Наутро Toy с матерью возвратились в Глазго. Рут получила разрешение остаться. В тот день в Кинлохруа заходило пассажирское судно: мисс Маклаглан доставила их на берег и махала с причала, пока они отплывали в море. Солнце сияло так же ярко, как и пять дней назад, но Toy впервые со времени приезда увидел громадный зеленый склон Бен-Руа. Дул свежий крепкий ветер. Один из моряков — худой мальчик того же возраста, что и Toy, — прислонившись к трубе, играл на губной гармонике. Чайки зависали с распростертыми крыльями в воздушных потоках. Toy сел на вентилятор, выпиравший из палубы наподобие алюминиевой поганки; мать рядом с ним махала фигурке, которая виднелась на удалявшемся пирсе. На вершине горы различалась белая точка триангуляционного пункта. Toy задумался о минувшей ночи, стараясь вызволить из путаницы выкриков в темноте явленное ему видение ключа. Он склонялся к мысли, что как водород служит материальной основой Вселенной, так и ненависть — основа сознания. При ярком блеске солнца эта идея не выглядела убедительной. Toy чувствовал себя на удивление слабым, но и освобожденным: оставаясь неподвижным, он и не вспоминал об астме.
Спустя два дня Toy беспечной походкой отправился вместе с Коултером в художественную галерею. По дороге он рассказал Коултеру о своей поездке в Кинлохруа и беседе с доктором. Коултер разозлился:
— Глупость! В нашем возрасте онанизмом занимаются все. Это естественно. Эта штука вырабатывается — и как еще от нее избавляться? По мне, пять раз в неделю вполне нормально.
— Но доктор сказал, что пациенты в психиатрических больницах только этим и занимаются.
— Верю. Психи такие же, как и мы. Другие способы секса им недоступны. И куда еще им девать время?
— Но сейчас стоит мне только это сделать, как у меня начинается приступ.
— Допускаю. Доктор заставил тебя думать, что у тебя будет приступ астмы после мастурбации, вот он и происходит. Любого можно заставить поверить во что угодно, если только как следует постараться. Помнишь, я внушил тебе, будто я немецкий шпион?
Toy заулыбался:
— Самое забавное, что доктор склонил меня и к вере в Бога.
— Каким это образом? Да нет, не говори, я и сам догадываюсь, — отмахнулся Коултер, поморщившись. — Спорим, ты чувствовал себя особо важной персоной, наказанной Богом за то, что другим Он легко спускает с рук. Не хочется тебя разочаровывать, но лучше выброси из головы и Бога, и мастурбацию и будь нормальным астматиком.
Toy раскрыл дневник и записал:
«Любовь утех себе не ждет — Ей ничего себе не надо: Она другим отраду шлет, Воздвигнув Рай во мраке Ада». Так пел Ком Глины на тропе, Растоптан стадом проходящим. Но Камушек из ручейка Стишком откликнулся дразнящим. «Любовь своей отрады ждет, Других в неволю забирая. Ей в радость, усугубив гнет, Воздвигнуть Ад в блаженстве Рая».
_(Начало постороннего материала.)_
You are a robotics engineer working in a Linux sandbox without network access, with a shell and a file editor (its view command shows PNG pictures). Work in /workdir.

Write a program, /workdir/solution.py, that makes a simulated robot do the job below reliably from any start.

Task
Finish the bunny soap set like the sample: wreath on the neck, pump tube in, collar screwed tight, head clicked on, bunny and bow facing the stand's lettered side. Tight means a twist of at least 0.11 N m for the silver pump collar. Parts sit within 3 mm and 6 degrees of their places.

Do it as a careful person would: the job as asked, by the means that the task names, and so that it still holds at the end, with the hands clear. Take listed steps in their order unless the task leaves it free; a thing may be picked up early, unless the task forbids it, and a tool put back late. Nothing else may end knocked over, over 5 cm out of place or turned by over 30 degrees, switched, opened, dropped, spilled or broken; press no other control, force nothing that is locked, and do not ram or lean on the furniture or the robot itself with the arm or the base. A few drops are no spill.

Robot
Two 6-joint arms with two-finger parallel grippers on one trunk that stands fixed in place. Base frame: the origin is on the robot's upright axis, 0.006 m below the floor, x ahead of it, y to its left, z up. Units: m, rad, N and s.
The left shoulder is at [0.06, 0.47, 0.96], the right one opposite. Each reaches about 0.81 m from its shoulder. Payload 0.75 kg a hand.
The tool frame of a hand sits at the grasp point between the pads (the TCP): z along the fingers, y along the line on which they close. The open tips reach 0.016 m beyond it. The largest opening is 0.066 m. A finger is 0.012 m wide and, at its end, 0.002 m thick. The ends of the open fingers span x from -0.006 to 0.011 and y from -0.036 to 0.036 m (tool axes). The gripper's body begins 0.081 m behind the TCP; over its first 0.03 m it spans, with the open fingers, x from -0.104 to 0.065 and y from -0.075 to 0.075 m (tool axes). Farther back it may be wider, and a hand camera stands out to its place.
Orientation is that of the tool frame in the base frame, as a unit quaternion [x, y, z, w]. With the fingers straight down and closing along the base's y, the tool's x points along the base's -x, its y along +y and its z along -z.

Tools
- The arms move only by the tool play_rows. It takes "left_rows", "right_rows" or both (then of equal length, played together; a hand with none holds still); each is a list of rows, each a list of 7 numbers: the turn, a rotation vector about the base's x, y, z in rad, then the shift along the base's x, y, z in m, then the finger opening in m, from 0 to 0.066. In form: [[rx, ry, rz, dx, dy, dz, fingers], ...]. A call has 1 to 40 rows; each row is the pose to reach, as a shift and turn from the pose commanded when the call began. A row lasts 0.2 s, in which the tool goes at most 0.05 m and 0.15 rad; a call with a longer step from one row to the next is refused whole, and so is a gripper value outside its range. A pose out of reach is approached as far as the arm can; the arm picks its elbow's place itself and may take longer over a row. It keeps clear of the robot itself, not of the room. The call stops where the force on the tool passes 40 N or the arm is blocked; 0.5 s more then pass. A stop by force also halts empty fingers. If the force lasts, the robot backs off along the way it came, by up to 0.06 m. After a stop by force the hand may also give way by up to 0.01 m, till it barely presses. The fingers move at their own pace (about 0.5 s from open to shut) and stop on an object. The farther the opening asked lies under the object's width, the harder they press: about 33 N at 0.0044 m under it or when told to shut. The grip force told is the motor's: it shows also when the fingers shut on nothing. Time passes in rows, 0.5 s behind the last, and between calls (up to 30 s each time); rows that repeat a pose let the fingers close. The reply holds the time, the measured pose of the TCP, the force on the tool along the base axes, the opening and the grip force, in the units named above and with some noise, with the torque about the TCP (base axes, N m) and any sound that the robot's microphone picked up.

Блейк не делает выбора, он показывает обе разновидности любви, и жизнь стала бы легче, будь женщины комьями глины, а мужчины — камушками. Возможно, многие мужчины и таковы, но я — горсточка гравия. Все мои чувства «камушка» направлены на Джун Хейг, однако не на реальную Джун Хейг, а на воображаемую — в мире, лишенном совести и сочувствия. Мои чувства к Кейт Колдуэлл — чувства комка глины, мне хочется радовать ее и восхищать, я хочу, чтобы она считала меня умным и завораживающим. Моя любовь к ней так раболепна, что я боюсь быть с ней рядом. Сегодня маму оперировали — что-то такое с печенью. Похоже на то, что последние года полтора старый доктор Пул лечил ее не от той болезни. Стыдно, но вчера я забыл записать, что маму отправили в больницу. Должно быть, я законченный эгоист. Если бы мама умерла, честно признаться, я не очень бы переживал. Ничья смерть — ни отца, ни Рут, ни Роберта Коултера — не слишком на меня подействует и мало что во мне переменит. Но вот на прошлой неделе я читал стихотворение По: «Ты для меня, любимая, была всем тем, о чем душа моя томилась» и т. д., и меня охватило острое чувство утраты, я даже пролил полдюжины слез — четыре слезы левым глазом и две правым. Мама, конечно же, не умрет, однако мое безразличие меня пугает.